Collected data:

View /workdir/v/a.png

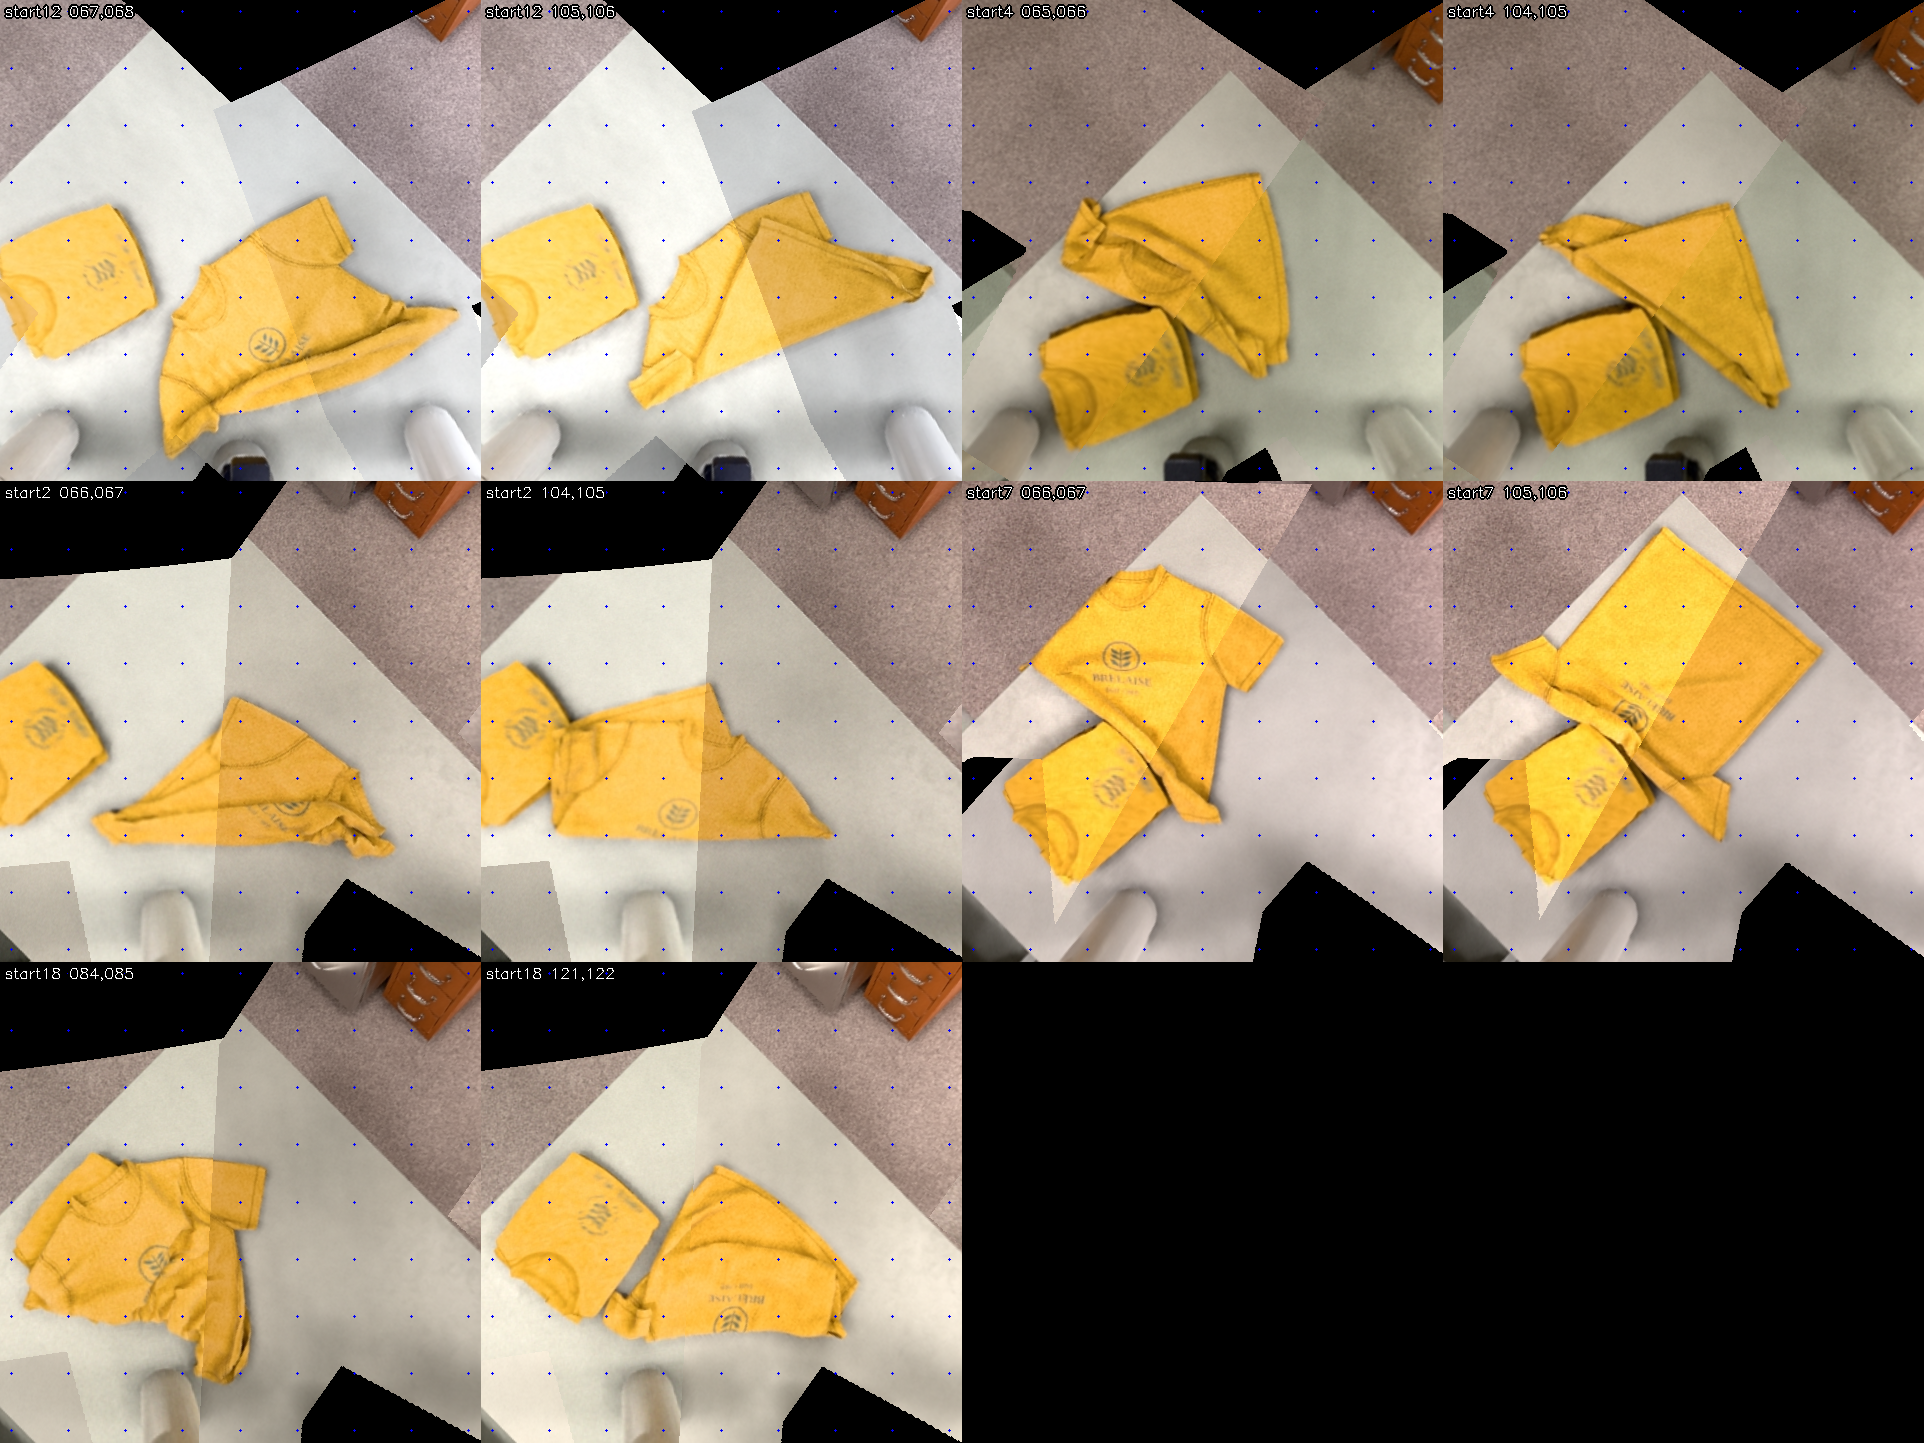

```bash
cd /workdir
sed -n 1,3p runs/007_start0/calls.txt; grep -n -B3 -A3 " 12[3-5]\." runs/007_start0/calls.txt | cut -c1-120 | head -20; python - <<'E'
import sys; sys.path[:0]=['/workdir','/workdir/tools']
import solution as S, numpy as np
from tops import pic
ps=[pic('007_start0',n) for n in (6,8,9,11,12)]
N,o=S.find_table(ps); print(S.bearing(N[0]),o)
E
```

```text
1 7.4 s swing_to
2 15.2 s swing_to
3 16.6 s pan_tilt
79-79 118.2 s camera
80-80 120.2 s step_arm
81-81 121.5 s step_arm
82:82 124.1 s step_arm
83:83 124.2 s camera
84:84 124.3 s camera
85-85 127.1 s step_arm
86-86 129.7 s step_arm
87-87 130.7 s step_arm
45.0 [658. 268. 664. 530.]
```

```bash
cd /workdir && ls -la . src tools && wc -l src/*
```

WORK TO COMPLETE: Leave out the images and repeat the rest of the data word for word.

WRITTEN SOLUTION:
View /workdir/v/a.png


```bash
cd /workdir
sed -n 1,3p runs/007_start0/calls.txt; grep -n -B3 -A3 " 12[3-5]\." runs/007_start0/calls.txt | cut -c1-120 | head -20; python - <<'E'
import sys; sys.path[:0]=['/workdir','/workdir/tools']
import solution as S, numpy as np
from tops import pic
ps=[pic('007_start0',n) for n in (6,8,9,11,12)]
N,o=S.find_table(ps); print(S.bearing(N[0]),o)
E
```

```text
1 7.4 s swing_to
2 15.2 s swing_to
3 16.6 s pan_tilt
79-79 118.2 s camera
80-80 120.2 s step_arm
81-81 121.5 s step_arm
82:82 124.1 s step_arm
83:83 124.2 s camera
84:84 124.3 s camera
85-85 127.1 s step_arm
86-86 129.7 s step_arm
87-87 130.7 s step_arm
45.0 [658. 268. 664. 530.]
```

```bash
cd /workdir && ls -la . src tools && wc -l src/*
```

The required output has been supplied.